Pour cela, ils ont utilisé trois groupes de douze rats mâles. Le premier groupe n’a subi aucune exposition et servait de contrôle. Le deuxième groupe, est appelé le groupe « sham », cette condition nécessite de placer les rats non exposés dans les mêmes conditions que ceux exposés à l’exception de l’exposition (par exemple, les animaux sont placés dans les mêmes cages, dans les mêmes conditions, mais avec le système d’exposition éteint). Les groupes contrôle et « sham » permettent de s’assurer qu’une différence entre les groupes, si elle existe, est due à l’exposition et non à un autre paramètre lié aux rats ou à l’environnement de test qui diffèrerait entre les deux groupes. Les rats ont donc été placés dans les mêmes conditions que les rats exposés, mais avec un téléphone mobile éteint. Le troisième groupe a été exposé aux CEM-RF d’un téléphone mobile allumé, une heure par jour pendant quatre semaines.
Les chercheurs ont étudié plusieurs aspects. Ils ont observé le comportement des rats à travers un test de mémoire de la peur, qui consiste à voir si l’animal évite ou non un compartiment où il a vécu une expérience désagréable. Ils ont ensuite analysé certaines zones du cerveau, en particulier l’hippocampe, impliqué dans la mémoire et les émotions, ainsi que les glandes surrénales, situées au-dessus des reins, qui produisent les hormones du stress comme le cortisol.
Les résultats ont montré que les rats exposés aux CEM-RF étaient plus agités et semblaient plus anxieux que les autres. Leur mémoire de la peur était moins efficace : ils retournaient plus rapidement dans le compartiment associé à un danger. Dans leur cerveau, les chercheurs ont observé un espace élargi autour de certains vaisseaux sanguins dans l’hippocampe, la zone du cerveau importante pour la mémoire et l'apprentissage. De plus, un nombre plus important de cellules en apoptose (un processus naturel d’élimination des cellules abîmées) a été observé dans cette zone du cerveau. Toutefois, la différence n’était pas significative lorsqu’on comparait le groupe exposé aux groupes contrôles. Dans les glandes surrénales, certaines zones présentaient des cellules mortes, de l’inflammation et des vaisseaux sanguins congestionnés, ce qui signifie que la glande fonctionnait moins bien dans zones, alors que d’autres restaient normales.
Cette étude comporte d’autres limitations importantes. Tout d’abord, le système utilisé pour exposer les rats était un téléphone mobile, ce qui n’est pas adapté pour des tests précis, car il est impossible de connaître l’exposition réelle des animaux, celle-ci dépendant de nombreux paramètres (localisation de l’antenne, type d’appels, etc.).

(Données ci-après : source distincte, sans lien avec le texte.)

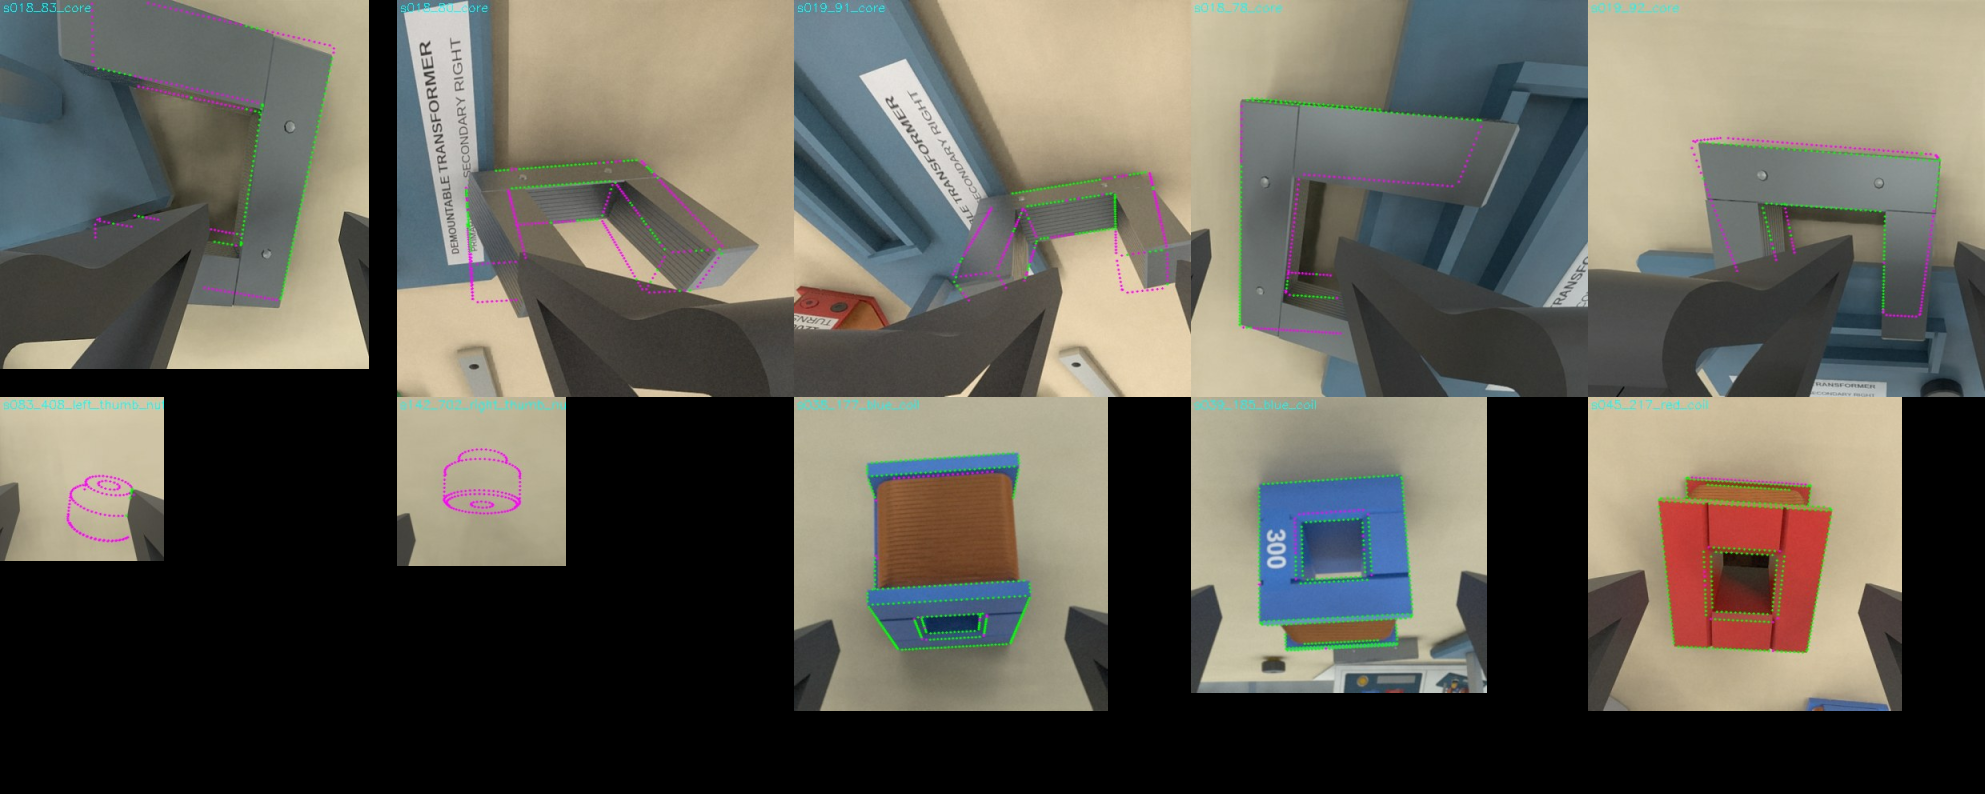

Une absence de conditions expérimentales suffisamment contrôlées est également à souligner. L’expérience n’a pas été menée avec un protocole en aveugle, ce qui signifie que les chercheurs ou les évaluateurs pouvaient savoir quels rats appartenaient à quel groupe, introduisant un biais potentiel dans l'interprétation des résultats. Les auteurs précisent toutefois qu’une partie des mesures (celles de l’espace autour des vaisseaux dans le cerveau) a été faite par une personne extérieure, ce qui réduit ce risque de biais dans ces analyses. Les biais sont des erreurs systématiques qui peuvent influencer les résultats d’une étude, que ce soit dans un sens positif (ex : augmente l’effet) ou négatif (ex : réduit l’effet). Il est donc important de les prendre en compte lorsqu’on évalue une étude. Enfin, l'étude n'a pas mentionné un contrôle de la température durant l’expérience. Cela peut biaiser les résultats, car il devient alors difficile de distinguer les effets liés à l’exposition aux CEM-RF de ceux causés par d’éventuelles variations de température non contrôlées.
Face à ces limites, les résultats doivent être interprétés avec prudence. Ils ne permettent pas de conclure de manière définitive sur un lien entre l’exposition aux CEM-RF et les effets observés. Les auteurs rappellent qu’il est nécessaire de mener d’autres études, plus rigoureuses et mieux contrôlées, pour confirmer ou infirmer ces résultats avant de tirer des conclusions applicables à l’humain.